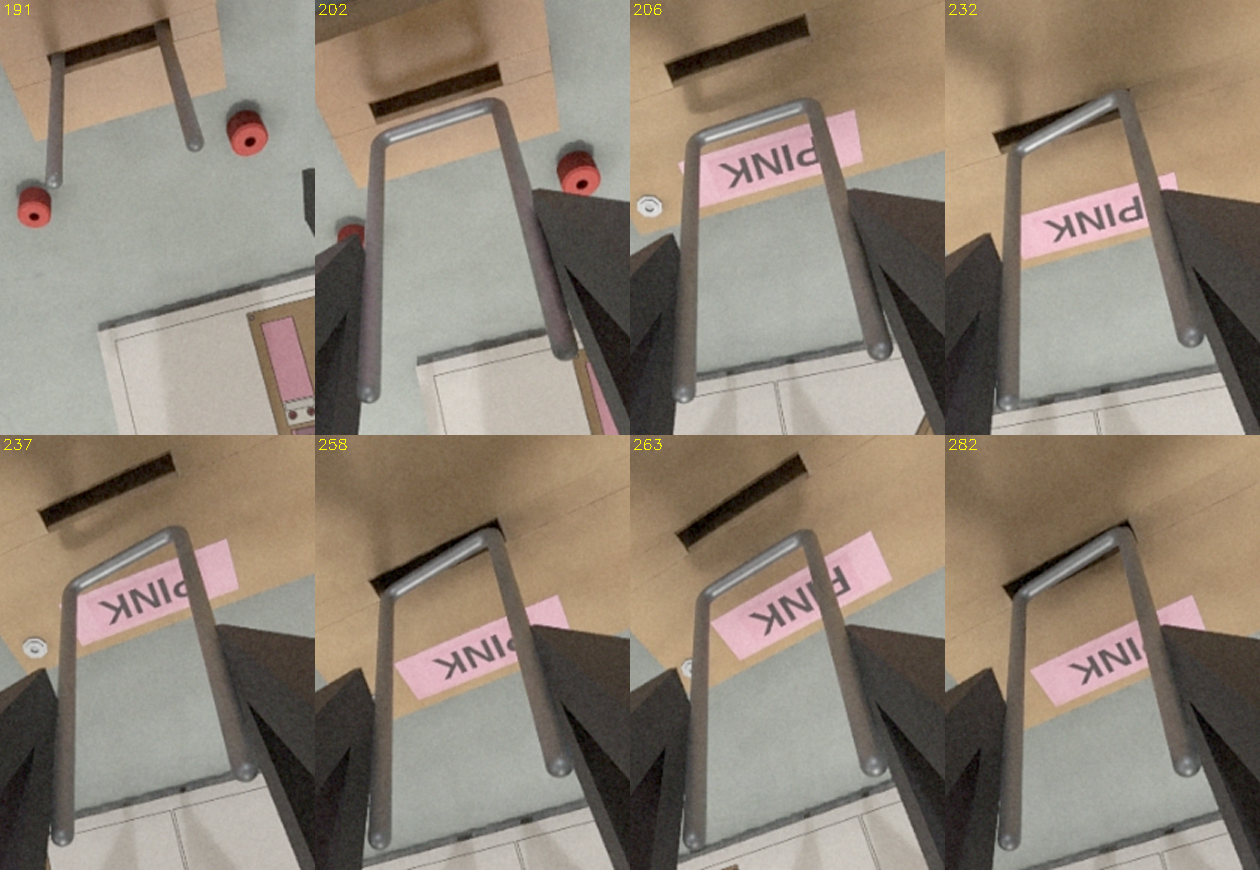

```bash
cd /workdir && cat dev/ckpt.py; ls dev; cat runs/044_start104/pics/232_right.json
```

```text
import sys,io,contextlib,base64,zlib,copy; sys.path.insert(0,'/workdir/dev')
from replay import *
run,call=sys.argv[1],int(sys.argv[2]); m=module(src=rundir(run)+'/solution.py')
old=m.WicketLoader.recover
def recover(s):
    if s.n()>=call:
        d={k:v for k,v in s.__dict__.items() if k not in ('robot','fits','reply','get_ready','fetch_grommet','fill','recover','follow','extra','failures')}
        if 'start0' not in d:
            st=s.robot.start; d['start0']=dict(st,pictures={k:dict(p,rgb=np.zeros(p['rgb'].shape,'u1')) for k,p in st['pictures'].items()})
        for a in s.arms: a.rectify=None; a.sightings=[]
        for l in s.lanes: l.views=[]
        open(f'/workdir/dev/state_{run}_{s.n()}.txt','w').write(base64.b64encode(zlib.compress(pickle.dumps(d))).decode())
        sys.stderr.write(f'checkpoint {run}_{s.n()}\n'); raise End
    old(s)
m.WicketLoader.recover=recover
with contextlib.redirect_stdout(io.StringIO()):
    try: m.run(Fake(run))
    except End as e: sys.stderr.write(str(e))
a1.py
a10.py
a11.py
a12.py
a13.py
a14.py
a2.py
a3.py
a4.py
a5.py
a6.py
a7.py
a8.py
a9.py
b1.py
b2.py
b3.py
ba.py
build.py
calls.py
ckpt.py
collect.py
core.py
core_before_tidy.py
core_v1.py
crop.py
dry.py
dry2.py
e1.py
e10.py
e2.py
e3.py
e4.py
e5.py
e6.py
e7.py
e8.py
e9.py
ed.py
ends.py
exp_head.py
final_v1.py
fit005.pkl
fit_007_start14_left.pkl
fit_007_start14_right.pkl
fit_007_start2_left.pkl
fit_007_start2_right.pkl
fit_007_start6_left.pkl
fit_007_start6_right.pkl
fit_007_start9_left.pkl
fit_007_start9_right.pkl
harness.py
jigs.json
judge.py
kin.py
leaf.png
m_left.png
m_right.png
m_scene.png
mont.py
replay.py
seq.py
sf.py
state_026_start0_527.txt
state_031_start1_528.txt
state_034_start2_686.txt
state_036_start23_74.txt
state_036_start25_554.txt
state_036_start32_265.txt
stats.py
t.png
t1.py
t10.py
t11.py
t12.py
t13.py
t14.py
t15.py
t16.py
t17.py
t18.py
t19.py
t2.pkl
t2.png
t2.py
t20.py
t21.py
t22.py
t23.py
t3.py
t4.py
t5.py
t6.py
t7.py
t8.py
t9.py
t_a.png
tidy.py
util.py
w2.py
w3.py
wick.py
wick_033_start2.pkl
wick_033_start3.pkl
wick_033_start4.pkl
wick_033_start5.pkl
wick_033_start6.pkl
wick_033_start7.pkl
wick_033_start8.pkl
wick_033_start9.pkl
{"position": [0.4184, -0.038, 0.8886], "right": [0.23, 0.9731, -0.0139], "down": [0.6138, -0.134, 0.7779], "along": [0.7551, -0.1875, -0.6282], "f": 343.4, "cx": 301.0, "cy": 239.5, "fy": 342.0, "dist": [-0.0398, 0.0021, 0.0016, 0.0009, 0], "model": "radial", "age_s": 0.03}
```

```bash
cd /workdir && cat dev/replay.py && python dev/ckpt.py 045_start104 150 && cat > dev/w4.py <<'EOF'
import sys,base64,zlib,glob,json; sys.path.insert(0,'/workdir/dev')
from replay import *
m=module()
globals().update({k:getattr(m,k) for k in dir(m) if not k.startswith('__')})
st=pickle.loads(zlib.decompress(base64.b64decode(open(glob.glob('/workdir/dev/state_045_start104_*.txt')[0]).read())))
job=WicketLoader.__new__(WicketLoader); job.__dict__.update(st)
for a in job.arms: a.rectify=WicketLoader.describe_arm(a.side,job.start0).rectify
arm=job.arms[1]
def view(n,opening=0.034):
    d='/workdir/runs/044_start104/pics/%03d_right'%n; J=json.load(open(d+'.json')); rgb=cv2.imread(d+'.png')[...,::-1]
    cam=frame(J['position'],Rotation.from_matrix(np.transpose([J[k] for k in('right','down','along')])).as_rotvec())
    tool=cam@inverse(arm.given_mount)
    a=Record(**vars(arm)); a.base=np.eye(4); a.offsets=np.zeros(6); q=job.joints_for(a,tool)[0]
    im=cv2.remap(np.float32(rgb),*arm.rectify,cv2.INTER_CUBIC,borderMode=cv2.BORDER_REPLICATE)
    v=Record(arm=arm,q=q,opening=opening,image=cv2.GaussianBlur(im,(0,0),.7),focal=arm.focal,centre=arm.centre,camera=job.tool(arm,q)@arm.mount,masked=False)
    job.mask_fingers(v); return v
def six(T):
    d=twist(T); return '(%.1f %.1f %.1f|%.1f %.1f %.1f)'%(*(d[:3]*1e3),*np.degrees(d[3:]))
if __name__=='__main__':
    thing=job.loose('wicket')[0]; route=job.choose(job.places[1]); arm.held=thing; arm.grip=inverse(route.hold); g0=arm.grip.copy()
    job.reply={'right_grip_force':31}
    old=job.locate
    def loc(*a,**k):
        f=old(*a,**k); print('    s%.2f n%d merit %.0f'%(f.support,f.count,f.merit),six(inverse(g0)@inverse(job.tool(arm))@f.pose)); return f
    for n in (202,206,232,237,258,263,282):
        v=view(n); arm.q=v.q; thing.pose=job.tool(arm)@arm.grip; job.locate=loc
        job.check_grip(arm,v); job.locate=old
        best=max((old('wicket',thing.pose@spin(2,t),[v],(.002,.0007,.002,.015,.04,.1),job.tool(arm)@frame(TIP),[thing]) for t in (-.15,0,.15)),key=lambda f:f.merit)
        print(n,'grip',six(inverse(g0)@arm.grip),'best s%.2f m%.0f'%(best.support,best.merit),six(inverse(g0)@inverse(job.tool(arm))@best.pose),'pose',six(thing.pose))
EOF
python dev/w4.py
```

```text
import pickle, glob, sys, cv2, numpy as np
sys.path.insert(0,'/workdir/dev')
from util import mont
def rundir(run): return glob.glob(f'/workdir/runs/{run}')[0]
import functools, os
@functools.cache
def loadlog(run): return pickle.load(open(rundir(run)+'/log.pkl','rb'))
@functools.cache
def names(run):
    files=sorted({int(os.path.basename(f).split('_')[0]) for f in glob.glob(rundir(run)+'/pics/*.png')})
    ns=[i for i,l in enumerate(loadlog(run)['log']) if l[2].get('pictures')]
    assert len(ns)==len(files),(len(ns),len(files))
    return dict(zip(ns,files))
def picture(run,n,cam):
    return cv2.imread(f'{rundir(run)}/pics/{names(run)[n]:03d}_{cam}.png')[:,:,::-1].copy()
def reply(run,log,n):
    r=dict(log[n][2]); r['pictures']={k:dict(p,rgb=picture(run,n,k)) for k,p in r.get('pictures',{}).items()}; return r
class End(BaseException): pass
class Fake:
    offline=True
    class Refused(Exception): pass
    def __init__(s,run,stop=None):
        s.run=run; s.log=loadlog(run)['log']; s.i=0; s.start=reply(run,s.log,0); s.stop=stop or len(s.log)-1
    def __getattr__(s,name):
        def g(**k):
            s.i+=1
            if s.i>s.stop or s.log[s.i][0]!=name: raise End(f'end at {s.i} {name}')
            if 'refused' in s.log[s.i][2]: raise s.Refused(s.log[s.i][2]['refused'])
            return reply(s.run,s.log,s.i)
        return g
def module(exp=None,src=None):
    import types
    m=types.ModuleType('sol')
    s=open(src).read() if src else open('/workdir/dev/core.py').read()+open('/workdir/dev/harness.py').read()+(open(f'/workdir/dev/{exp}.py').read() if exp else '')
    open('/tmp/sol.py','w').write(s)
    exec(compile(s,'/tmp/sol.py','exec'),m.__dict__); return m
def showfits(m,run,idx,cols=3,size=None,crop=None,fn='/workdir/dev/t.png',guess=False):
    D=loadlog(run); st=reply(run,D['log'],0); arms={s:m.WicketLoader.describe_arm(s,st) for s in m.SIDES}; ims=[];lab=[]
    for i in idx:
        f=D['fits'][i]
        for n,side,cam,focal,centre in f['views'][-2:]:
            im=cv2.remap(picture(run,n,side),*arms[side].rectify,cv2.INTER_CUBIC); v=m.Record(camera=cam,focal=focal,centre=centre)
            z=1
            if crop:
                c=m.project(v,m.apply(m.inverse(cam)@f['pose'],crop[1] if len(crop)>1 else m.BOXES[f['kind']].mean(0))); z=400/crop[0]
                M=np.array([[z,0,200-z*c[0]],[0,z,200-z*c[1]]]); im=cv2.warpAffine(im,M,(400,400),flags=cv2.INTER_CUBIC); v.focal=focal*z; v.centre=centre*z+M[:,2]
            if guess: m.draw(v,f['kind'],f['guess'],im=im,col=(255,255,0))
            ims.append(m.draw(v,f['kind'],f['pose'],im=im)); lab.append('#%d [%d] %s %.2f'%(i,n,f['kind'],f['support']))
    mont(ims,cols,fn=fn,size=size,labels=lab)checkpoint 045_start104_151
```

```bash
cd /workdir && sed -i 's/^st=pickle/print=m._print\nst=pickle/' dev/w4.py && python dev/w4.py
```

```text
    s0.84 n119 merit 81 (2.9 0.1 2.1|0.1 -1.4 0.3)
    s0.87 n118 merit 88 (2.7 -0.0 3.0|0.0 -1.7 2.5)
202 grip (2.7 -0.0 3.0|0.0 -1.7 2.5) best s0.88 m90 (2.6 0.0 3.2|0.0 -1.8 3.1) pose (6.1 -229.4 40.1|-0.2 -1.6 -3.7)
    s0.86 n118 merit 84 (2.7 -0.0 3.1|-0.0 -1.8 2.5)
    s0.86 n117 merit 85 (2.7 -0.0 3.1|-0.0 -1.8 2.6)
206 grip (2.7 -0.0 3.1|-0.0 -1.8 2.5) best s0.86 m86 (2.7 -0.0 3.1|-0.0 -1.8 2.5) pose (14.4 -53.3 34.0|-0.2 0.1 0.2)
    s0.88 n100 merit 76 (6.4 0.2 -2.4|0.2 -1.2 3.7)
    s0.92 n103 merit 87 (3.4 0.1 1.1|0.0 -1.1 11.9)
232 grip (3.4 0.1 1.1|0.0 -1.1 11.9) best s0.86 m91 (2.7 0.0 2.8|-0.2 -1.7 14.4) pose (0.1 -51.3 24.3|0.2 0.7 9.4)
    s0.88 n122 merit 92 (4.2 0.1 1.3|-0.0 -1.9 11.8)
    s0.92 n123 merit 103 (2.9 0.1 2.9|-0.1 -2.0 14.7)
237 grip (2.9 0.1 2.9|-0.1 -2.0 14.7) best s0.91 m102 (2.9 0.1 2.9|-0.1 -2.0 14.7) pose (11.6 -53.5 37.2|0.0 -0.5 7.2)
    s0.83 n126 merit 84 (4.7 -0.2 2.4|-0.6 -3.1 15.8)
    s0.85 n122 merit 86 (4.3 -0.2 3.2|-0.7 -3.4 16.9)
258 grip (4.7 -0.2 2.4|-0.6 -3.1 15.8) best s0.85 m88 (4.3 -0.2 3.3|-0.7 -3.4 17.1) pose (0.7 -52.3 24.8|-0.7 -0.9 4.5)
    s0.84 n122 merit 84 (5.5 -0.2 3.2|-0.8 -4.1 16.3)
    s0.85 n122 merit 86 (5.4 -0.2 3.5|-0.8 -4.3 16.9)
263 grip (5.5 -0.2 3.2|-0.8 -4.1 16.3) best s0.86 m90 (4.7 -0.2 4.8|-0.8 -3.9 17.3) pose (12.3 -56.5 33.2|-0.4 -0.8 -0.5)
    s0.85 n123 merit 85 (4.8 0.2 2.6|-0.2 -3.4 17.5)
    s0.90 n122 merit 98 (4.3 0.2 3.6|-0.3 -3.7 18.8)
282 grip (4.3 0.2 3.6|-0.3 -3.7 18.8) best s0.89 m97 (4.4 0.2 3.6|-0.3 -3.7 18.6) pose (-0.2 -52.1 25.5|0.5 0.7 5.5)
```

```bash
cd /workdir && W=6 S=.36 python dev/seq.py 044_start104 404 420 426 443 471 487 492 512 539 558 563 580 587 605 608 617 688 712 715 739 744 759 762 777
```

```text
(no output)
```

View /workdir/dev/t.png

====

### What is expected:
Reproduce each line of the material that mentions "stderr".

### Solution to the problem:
        sys.stderr.write(f'checkpoint {run}_{s.n()}\n'); raise End
    except End as e: sys.stderr.write(str(e))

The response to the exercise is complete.